Kedua korban meninggal dunia diketahui merupakan seorang nenek berinisial SU (72) dan cucu laki-lakinya berinisial MARP (14), yang masih berstatus sebagai pelajar kelas satu di salah satu SMP negeri di Kota Surabaya.
Saat kebakaran terjadi, kedua korban terjebak di dua titik lokasi yang berbeda.
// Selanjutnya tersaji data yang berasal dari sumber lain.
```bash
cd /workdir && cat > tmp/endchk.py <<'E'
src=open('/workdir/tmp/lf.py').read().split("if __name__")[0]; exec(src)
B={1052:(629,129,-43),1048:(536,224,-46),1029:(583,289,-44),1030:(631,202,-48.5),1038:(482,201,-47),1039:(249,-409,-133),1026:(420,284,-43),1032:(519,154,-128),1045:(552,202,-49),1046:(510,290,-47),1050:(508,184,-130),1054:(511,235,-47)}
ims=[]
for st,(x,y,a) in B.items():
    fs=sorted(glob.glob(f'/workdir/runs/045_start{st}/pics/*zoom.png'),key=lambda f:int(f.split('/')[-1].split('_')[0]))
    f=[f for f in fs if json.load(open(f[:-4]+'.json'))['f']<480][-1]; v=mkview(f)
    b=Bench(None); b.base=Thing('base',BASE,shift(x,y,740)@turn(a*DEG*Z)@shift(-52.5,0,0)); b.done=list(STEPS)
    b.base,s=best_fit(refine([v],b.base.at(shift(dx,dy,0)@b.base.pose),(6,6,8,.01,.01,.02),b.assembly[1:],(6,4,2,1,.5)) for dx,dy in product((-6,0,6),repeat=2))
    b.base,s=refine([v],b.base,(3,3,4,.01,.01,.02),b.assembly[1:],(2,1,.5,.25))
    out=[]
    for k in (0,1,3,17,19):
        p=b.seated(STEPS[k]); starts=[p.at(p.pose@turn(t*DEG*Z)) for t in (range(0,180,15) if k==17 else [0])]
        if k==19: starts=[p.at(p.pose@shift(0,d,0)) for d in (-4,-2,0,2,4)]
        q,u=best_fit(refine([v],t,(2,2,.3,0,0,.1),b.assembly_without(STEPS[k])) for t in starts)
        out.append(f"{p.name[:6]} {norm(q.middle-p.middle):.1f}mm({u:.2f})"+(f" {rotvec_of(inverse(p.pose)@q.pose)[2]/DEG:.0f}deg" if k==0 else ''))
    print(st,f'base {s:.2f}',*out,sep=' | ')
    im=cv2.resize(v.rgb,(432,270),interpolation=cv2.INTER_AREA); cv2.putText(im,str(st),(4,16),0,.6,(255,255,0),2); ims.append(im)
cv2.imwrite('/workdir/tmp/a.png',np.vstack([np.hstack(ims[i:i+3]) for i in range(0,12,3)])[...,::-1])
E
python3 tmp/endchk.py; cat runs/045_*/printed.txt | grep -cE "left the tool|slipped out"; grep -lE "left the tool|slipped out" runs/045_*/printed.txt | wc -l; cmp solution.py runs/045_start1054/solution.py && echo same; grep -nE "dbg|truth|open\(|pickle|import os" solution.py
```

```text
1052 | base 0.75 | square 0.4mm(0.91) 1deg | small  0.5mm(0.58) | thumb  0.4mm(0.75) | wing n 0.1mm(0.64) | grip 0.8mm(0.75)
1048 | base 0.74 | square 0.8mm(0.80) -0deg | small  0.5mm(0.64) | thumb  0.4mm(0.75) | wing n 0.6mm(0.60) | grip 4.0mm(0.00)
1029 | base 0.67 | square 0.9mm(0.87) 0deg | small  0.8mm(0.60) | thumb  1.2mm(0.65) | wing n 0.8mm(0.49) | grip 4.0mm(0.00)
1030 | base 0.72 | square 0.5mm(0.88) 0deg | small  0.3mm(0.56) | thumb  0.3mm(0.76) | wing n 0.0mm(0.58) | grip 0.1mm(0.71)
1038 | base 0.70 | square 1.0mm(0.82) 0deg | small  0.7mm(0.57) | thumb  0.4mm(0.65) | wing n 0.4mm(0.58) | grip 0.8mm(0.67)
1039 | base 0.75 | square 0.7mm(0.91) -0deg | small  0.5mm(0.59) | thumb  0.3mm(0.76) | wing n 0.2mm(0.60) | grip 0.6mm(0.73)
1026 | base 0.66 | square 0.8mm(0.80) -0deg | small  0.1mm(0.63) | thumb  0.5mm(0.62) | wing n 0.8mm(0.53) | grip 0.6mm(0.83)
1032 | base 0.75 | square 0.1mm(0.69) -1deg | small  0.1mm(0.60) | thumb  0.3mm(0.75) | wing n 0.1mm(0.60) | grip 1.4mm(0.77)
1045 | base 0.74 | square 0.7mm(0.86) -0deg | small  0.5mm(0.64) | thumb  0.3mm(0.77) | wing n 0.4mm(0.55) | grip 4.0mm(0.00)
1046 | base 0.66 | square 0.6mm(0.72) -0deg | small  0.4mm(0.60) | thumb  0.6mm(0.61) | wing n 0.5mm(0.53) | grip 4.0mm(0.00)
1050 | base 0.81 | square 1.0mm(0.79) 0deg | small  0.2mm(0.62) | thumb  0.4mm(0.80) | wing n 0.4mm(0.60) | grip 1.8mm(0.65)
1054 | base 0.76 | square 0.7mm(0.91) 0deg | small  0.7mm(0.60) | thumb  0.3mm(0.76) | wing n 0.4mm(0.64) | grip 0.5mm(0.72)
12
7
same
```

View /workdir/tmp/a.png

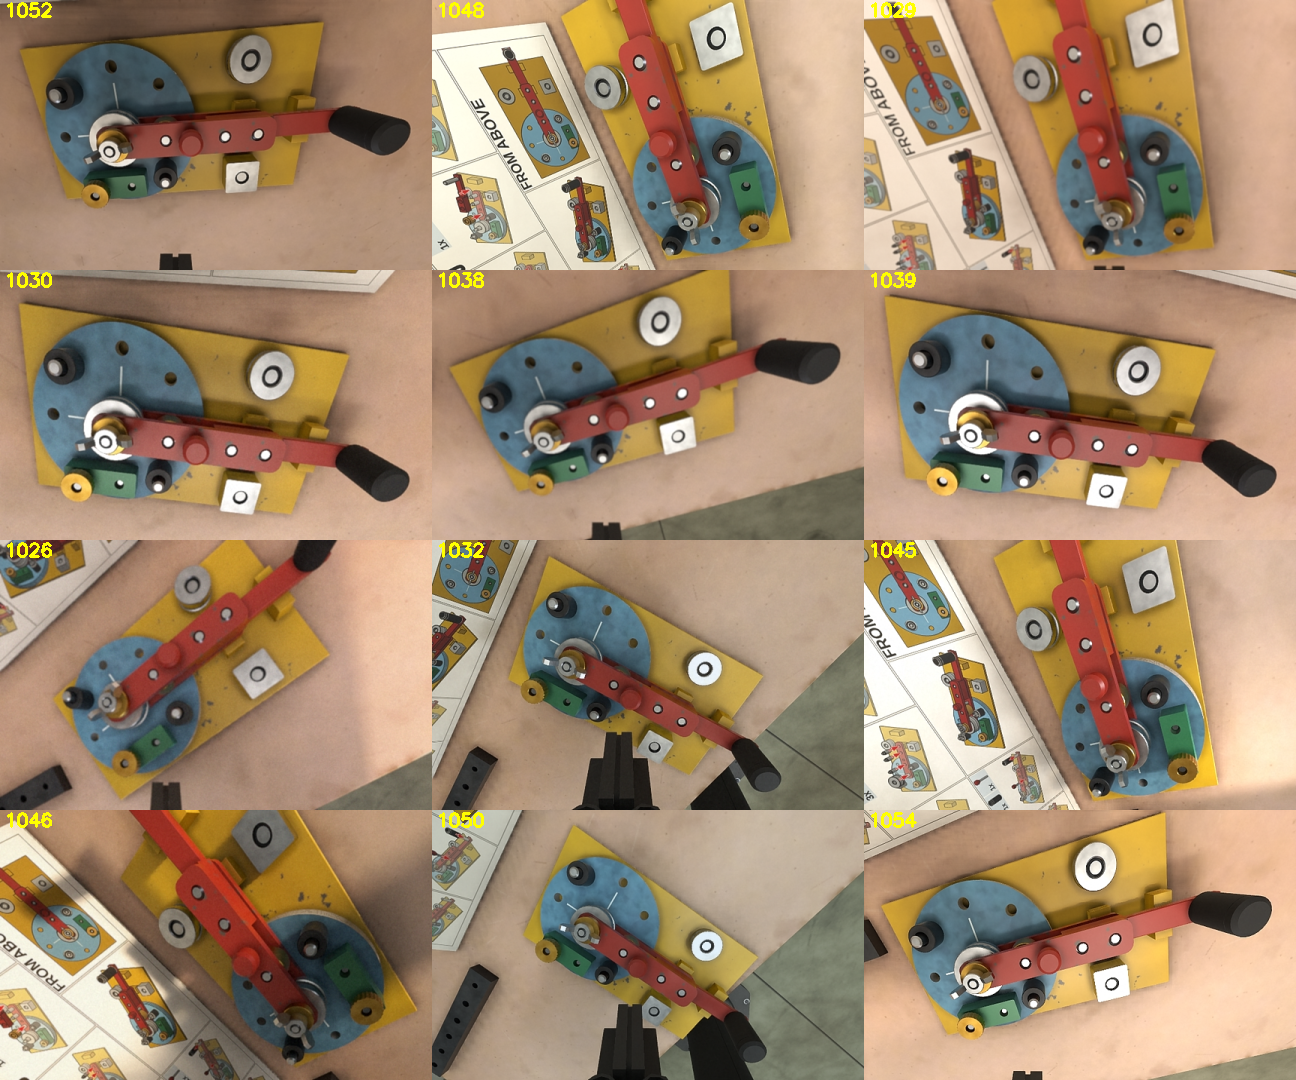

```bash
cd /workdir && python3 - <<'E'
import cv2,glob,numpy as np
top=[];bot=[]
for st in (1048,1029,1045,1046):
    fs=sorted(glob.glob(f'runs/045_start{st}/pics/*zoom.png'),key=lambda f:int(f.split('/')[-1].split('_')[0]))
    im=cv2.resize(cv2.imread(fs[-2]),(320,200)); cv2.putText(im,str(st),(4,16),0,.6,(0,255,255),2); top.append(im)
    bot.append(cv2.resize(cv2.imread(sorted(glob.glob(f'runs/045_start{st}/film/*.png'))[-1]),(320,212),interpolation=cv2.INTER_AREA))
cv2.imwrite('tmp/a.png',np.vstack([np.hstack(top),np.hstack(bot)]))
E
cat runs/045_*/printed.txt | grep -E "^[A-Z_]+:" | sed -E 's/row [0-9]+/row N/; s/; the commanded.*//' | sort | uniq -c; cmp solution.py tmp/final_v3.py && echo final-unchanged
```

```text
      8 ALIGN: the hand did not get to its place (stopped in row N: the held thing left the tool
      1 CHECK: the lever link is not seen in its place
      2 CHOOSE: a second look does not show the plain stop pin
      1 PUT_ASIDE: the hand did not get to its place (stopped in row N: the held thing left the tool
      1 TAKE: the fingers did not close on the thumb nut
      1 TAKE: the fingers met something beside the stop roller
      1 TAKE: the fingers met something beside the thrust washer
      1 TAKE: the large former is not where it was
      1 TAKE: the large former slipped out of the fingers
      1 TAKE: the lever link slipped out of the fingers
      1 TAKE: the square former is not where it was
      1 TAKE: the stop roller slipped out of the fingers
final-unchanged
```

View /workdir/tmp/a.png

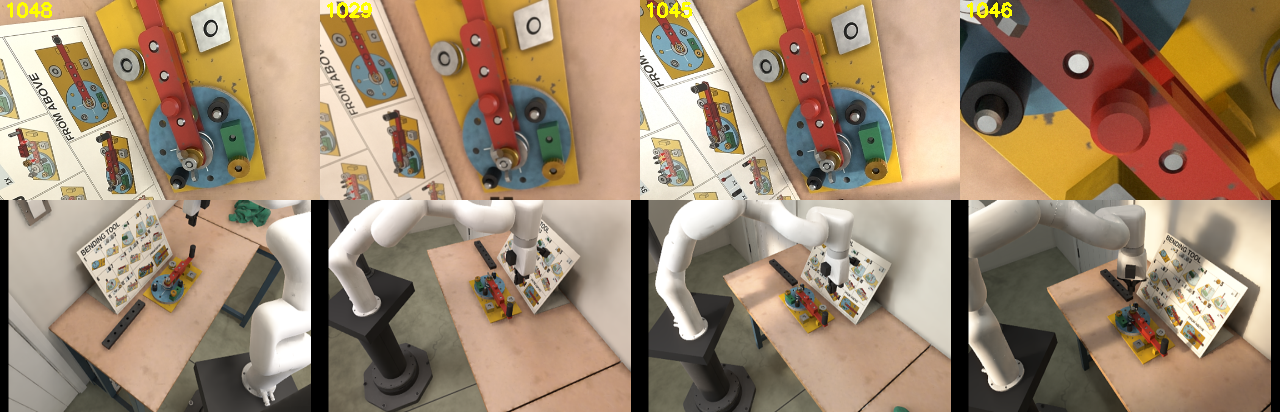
Jenazah sang nenek ditemukan petugas di dalam kamar mandi sisi dalam rumah, sementara sang cucu ditemukan meninggal dunia di salah satu kamar kos di lantai dua rumah tersebut.
Aparat kepolisian dari Tim Inafis Polrestabes Surabaya langsung bergerak cepat melakukan olah tempat kejadian perkara (TKP) untuk mengungkap penyebab kebakaran di Banyu Urip Surabaya ini.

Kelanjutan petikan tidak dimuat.